New Hemophilia Database Tracks and Updates Patient Clinical Data in Real Time, Trio Health Announces

Trio Health has launched a novel database with real-time clinical data of patients with hemophilia which combines information from medical doctors and pharmacies.

The main aim of the database is to provide information on the treatment regimen to physicians in order to improve patients’ outcomes. Access to the database will be free of charge for all U.S.-based clinical sites.

“It’s important for healthcare practitioners to understand how each patient’s demographics, disease severity, and lifestyle can impact use of particular therapies.

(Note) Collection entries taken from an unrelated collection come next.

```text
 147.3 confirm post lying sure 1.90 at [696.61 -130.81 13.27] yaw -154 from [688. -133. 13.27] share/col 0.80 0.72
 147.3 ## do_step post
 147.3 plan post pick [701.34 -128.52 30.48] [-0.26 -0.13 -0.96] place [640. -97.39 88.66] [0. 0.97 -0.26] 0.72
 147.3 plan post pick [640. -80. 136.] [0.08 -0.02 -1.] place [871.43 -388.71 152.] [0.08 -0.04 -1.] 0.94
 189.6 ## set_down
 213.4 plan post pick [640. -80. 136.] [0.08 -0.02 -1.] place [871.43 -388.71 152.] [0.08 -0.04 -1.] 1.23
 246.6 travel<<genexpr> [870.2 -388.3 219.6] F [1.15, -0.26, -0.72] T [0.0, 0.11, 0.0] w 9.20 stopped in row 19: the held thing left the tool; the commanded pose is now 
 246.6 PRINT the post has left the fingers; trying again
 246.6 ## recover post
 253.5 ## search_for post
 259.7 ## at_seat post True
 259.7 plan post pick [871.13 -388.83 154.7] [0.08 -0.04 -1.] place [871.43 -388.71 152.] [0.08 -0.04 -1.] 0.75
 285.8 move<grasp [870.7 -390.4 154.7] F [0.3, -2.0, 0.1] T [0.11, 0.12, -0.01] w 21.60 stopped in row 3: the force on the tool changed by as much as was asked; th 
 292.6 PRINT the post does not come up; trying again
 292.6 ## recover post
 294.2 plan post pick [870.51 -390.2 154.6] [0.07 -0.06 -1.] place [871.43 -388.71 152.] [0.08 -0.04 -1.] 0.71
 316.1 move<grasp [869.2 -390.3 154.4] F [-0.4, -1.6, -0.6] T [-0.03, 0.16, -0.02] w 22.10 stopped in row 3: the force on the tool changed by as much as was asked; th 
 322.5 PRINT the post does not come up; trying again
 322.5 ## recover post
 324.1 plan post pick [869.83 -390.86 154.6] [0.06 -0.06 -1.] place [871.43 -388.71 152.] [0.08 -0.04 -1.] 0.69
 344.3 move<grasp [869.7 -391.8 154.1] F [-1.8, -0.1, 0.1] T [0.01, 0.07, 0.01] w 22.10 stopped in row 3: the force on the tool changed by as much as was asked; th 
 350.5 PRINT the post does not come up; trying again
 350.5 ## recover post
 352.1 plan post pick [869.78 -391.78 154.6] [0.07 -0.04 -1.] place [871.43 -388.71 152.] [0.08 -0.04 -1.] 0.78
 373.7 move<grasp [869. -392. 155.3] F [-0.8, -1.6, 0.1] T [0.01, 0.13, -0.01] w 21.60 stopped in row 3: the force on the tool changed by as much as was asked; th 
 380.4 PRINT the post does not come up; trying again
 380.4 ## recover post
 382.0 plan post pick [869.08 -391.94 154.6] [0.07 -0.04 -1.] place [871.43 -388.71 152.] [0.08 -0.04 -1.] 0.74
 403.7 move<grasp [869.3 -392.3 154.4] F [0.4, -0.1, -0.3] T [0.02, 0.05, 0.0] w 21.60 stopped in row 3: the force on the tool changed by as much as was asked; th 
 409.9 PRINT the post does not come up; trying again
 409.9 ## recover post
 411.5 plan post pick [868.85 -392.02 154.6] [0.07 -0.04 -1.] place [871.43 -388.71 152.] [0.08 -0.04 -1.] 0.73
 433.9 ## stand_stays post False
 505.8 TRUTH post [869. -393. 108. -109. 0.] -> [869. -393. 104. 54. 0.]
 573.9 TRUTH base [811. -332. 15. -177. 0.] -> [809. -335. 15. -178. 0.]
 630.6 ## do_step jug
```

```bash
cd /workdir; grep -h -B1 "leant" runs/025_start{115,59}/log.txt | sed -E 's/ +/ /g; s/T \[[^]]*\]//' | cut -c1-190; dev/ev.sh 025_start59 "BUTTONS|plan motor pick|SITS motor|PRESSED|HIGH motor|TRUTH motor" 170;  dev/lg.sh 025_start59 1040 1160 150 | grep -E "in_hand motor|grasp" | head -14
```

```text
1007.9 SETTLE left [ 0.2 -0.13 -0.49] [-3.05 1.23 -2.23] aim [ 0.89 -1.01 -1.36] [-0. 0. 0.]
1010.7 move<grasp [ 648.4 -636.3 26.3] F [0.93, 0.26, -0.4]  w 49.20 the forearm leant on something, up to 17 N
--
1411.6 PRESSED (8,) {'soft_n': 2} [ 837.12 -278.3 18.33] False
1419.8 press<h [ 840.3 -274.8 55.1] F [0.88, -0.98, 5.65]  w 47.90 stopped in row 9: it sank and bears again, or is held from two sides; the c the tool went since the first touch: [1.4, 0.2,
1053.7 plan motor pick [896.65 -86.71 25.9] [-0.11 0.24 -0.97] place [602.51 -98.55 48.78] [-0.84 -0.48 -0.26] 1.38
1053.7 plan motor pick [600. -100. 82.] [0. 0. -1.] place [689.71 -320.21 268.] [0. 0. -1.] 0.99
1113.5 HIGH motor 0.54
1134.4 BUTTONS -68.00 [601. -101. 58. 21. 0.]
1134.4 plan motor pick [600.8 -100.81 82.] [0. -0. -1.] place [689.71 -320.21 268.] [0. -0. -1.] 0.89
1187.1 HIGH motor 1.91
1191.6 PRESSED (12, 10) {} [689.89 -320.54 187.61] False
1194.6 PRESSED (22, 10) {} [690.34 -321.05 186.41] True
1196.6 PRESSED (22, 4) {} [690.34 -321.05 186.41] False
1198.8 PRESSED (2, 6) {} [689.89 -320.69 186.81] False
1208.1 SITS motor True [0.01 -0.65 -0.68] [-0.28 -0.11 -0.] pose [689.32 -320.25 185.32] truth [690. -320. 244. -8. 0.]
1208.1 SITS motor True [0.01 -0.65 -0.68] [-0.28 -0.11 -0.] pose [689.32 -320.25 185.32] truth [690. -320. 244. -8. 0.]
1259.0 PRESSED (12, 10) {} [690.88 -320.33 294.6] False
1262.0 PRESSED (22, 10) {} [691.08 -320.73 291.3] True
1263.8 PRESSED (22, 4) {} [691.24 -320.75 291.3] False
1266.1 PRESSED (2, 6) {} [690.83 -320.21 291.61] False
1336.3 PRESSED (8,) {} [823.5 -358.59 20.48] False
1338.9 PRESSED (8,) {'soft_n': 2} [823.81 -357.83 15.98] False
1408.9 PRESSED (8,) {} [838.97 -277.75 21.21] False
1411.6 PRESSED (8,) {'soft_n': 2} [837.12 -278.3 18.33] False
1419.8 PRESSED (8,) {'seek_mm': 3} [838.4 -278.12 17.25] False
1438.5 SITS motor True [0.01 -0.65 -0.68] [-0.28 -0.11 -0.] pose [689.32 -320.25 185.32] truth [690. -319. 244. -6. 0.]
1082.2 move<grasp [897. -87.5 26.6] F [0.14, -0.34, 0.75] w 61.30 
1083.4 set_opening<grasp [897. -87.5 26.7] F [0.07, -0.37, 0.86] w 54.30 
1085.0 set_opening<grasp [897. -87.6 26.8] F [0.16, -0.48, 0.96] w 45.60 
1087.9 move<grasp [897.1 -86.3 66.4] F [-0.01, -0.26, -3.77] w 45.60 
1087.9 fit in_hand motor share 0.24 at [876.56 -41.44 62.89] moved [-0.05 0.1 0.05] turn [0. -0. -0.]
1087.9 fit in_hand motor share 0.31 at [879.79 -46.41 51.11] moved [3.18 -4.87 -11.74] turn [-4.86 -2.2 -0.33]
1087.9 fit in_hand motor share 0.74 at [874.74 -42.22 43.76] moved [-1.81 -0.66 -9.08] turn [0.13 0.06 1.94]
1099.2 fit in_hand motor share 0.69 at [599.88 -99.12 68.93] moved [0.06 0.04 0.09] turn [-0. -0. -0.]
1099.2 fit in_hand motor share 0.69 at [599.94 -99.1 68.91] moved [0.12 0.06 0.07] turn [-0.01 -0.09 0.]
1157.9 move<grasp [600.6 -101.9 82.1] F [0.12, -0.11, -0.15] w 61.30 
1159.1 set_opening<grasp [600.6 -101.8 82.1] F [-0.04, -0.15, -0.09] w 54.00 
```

With this information, physicians can truly optimize care at the individual patient level, and more clearly understand outcomes,” Brent Clough, Trio Health’s CEO, said in a press release.

The platform includes data from patients with hemophilia A, B, and Von Willebrand disease, which is a common, inherited hemorrhagic disorder resulting from a mutation in the gene that codifies a protein called von Willebrand factor.

The database will include information from 2,000 patients, which correspond to approximately 10 percent of the patients diagnosed with hemophilia in the United States.

“Understanding the use of all factor products by prophylaxis [preventive treatment], episodic, and bleed events provides the framework for delving deeper into identifying the cause, severity, location, days to resolve, and type of bleed, as it relates to the total factor required,” said Clough.

The database, which will be updated every night, uses Trio’s Multi-Disease Platform (MDX) technology to coordinate real-time updates from medical doctors and pharmacies, providing new insights into the treatment outcomes, habits, and financial perspectives of patients.

“With the MDX platform, we have near real-time information that provides a complete understanding of the challenges facing patients with hemophilia; the impact of costs and coverage on prophylactic care, and the burden of frequent administration on patient and caregiver quality of life,” said Scott Milligan, PhD, head of analytics at Trio Health.

“Now that we have deeper insights into the benefits and disadvantages of newer therapies and payer policies, we can identify at-risk populations, and enable changes to maximize outcomes through appropriate care,” Milligan added.

Trio Health, whose goal is to improve quality of care for patients, will also use the real-time hemophilia database to further its insight of patient care patterns and disease management, as well as factor consumption and the influence of payer on treatment measures.